Where did that warning voice come from that Drayton heard? When Drayton fumbled with how to proceed in life during high school after a series of excuses for drinking and using drugs, he made the step to join the army to foster a sense of discipline. 

Yet Drayton already had a sense of discipline. He worried about the teachings from his family and did not want to disappoint them. Fear led him away from a path that would land him in prison. The beginnings of a discipline lay at the cornerstone of Drayton’s change.

Drayton’s book would need some way to explain how his path fits into a universal guide that others could use. Not everyone has the initial strength and starting point of a discipline shown by Drayton.

Perhaps a greater issue centers on responsibility. Drayton’s series of steps makes the reaching of success appear because of a personal ability. The fact that some people stand out despite system-wide obstacles does not mean that the responsibility lies only with the person. 

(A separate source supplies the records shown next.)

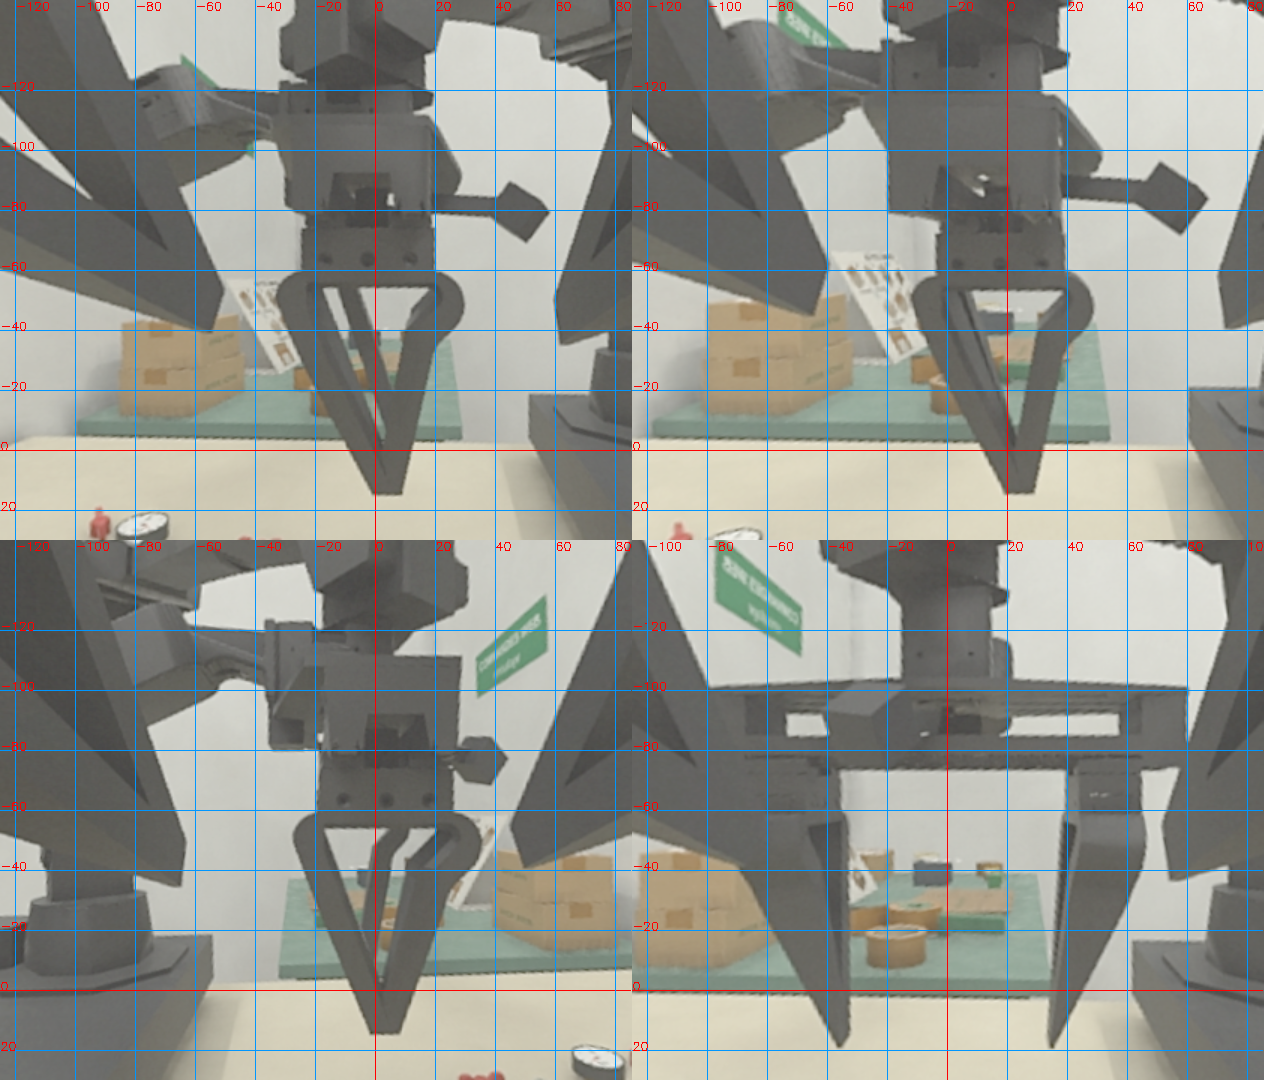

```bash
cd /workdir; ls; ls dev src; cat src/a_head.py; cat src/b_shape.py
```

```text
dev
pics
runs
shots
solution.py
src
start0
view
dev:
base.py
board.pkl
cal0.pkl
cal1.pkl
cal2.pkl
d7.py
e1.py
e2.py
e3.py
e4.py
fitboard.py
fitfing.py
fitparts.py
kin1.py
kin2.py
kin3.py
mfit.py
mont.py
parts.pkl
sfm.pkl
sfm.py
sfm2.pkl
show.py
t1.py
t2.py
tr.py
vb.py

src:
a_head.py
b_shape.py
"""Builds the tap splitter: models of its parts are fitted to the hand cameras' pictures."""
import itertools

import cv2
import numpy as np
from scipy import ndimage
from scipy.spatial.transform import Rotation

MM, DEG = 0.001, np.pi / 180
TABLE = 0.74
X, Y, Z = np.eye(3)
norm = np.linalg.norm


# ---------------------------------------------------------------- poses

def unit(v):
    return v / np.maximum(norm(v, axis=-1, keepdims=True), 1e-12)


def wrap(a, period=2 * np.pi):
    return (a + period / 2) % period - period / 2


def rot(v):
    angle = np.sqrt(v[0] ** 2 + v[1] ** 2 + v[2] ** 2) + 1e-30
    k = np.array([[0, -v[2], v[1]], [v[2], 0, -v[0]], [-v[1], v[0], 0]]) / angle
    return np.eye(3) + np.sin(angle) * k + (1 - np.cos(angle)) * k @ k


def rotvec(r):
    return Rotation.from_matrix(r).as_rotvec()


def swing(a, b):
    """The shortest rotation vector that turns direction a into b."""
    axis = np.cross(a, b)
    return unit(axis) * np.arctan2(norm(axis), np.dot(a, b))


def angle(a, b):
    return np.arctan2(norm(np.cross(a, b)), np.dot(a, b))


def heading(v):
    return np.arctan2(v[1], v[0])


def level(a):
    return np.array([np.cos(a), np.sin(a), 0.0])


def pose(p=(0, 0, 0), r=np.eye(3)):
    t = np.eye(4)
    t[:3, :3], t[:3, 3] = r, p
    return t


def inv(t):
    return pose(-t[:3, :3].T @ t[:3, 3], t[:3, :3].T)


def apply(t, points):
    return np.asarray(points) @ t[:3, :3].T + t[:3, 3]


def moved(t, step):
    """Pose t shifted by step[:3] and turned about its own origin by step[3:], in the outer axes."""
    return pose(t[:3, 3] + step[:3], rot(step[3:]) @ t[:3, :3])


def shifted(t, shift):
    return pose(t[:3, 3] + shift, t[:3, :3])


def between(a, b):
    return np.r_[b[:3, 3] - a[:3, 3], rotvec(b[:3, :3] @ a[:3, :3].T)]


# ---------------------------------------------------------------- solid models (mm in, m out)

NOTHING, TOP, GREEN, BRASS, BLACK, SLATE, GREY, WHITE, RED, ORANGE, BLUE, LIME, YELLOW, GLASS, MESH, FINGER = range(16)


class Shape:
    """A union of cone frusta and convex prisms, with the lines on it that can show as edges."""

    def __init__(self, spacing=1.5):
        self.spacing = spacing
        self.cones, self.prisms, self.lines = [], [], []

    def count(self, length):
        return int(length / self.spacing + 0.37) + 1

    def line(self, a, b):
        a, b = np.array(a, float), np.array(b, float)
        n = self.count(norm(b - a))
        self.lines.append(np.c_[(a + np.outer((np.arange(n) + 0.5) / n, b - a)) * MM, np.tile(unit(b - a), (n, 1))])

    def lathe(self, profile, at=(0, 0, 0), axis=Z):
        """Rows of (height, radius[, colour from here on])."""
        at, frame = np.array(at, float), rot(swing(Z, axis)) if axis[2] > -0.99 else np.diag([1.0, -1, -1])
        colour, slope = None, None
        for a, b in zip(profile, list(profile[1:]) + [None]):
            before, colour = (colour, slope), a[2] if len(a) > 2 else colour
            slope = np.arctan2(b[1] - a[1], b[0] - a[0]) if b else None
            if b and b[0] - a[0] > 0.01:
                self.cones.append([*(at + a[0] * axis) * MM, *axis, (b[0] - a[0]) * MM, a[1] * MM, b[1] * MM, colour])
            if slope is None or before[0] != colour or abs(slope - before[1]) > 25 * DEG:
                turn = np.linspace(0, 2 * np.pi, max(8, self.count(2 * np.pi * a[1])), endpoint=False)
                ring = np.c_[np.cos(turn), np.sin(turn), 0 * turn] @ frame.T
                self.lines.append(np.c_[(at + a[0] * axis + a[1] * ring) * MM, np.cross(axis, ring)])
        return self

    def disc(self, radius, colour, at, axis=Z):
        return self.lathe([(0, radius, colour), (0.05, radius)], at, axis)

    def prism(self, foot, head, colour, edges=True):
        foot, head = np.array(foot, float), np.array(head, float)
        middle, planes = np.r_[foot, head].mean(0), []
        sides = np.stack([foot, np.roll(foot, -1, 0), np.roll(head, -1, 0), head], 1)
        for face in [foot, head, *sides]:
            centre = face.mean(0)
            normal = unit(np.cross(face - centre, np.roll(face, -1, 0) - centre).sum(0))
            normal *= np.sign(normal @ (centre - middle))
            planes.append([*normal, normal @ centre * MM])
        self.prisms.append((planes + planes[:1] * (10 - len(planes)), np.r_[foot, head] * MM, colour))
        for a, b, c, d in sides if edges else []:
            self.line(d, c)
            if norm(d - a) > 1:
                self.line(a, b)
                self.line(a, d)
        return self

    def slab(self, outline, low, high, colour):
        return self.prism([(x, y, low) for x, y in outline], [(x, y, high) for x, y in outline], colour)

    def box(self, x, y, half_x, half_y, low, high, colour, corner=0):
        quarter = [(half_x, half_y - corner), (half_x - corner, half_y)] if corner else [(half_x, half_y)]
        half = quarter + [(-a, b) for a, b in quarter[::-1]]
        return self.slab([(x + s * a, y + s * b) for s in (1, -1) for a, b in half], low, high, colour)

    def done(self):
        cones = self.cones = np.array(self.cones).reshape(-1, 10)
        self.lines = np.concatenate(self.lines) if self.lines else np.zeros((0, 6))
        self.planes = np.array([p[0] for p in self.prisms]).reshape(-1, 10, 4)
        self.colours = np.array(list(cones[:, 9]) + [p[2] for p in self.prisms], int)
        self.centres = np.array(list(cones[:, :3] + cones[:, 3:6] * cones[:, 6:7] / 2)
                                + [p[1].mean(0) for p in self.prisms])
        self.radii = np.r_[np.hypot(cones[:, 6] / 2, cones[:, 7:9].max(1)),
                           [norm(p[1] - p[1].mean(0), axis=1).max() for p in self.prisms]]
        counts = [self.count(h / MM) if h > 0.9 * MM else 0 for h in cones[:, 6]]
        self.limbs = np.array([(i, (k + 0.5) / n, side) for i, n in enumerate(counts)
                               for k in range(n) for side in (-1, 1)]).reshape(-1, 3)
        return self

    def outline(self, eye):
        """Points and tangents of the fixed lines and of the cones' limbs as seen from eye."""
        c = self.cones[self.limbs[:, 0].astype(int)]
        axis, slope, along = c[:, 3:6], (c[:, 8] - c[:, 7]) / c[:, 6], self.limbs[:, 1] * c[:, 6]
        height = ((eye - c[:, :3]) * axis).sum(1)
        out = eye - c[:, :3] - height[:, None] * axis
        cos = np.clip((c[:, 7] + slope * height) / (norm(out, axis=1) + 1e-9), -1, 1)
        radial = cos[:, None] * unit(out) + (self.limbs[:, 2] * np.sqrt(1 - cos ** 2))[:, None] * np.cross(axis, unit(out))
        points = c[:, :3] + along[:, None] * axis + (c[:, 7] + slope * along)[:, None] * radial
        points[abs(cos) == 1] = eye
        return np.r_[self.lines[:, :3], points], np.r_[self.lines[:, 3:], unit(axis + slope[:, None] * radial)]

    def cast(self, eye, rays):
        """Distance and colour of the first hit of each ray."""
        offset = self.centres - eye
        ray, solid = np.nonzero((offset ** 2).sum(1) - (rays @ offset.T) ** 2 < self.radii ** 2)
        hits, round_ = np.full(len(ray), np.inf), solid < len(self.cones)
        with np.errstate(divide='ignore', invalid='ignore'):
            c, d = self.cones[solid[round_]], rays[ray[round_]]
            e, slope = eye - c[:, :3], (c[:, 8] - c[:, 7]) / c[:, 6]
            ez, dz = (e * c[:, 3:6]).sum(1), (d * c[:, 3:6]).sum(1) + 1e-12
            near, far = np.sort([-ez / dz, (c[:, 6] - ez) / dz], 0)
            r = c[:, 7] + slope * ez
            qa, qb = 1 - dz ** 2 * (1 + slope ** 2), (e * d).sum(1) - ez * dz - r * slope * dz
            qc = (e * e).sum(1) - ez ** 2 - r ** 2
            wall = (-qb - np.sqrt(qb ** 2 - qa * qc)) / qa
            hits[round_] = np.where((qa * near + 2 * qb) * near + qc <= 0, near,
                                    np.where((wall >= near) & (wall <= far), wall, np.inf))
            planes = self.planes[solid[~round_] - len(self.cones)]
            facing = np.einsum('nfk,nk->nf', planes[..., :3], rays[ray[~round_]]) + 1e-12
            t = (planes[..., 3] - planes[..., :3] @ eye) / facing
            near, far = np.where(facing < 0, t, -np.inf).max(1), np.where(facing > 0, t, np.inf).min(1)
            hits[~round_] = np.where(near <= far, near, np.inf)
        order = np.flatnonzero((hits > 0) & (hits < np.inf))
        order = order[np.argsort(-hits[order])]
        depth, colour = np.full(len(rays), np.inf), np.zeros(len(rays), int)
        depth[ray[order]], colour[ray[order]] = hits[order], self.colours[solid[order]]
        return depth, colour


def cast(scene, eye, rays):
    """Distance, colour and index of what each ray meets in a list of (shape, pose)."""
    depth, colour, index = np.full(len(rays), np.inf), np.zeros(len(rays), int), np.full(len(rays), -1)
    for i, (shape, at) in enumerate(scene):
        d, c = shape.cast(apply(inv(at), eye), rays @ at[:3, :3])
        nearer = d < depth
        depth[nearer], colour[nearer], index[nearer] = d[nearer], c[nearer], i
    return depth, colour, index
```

While Drayton acknowledges the social and economic pressures baring the way for many minorities, he fails to show how the system-wide obstacles hem many people away from his formula.

The effects of a system on people can be exemplified through Steinbeck’s Grapes of Wrath. Tom Joad’s poor farmer neighbor showed frustration when he couldn’t blame the bulldozer driver for tearing down his house. The driver worked in a system. So did the forecloser, and the banker, and the sheriff. 

That system could deprive a person of hope. The initial starting point of a discipline can be absent when a sense of hopelessness or live-for-today shouts louder than the voice Drayton heard.

When research shows the impact on the Black community of how young males fight a hopelessness, the information comes in part from examining the impact of the Rockefeller Drug Laws. Those laws targeted Black drug offenders while failing to address the white offenders. Those young Blacks saw a loss of their future when they discovered that jobs were out of reach after jail, while even driving in many states became denied for them. Despite studies showing that the 20 year-old can be more violent than a later development of maturity, the laws treated the Black youth as criminals almost for life. That system-wide legal barrier generated an increased separation between the Black and mainstream community.

One devastating impact on minorities grew from a failure to see any future ahead. Would people who felt those emotions have heard the same voice that called to Drayton? Youth need a specific type of role model, and way of breaking out of a system-wide constraint. Discipline isn’t the starting point. How does one obtain that discipline? Drayton does not answer this. 

For an example of an adaption of Drayton’s ideas fitting into a personal format, the Echos Through Space art therapy program in New York City’s Rikers Island jail helps youth despite living in the jail scene. The program boosts an 80 percent rate of people who do not return to crime. The program uses art to have young people express themselves. That expression opens up the sense of having a possible future. That desire then turns into a discipline. The art program is one version of a specific that could lead to the steps Drayton outlines.

Speaking about discipline requires a deeper look at the definition. Many youth looking to succeed fail despite having a type of disciple. The gangbanger or evader of school has a discipline devoted to a peer group or subculture. The person maintains a rigid respect for a procedure. But that is not the same discipline Drayton applies. Drayton speaks about mentors and leadership but specifics would help the approach in a more indepth manner. The bigger question needs to examine how new systems or viewpoints can attract the youth to adopt Drayton’s meaning of discipline.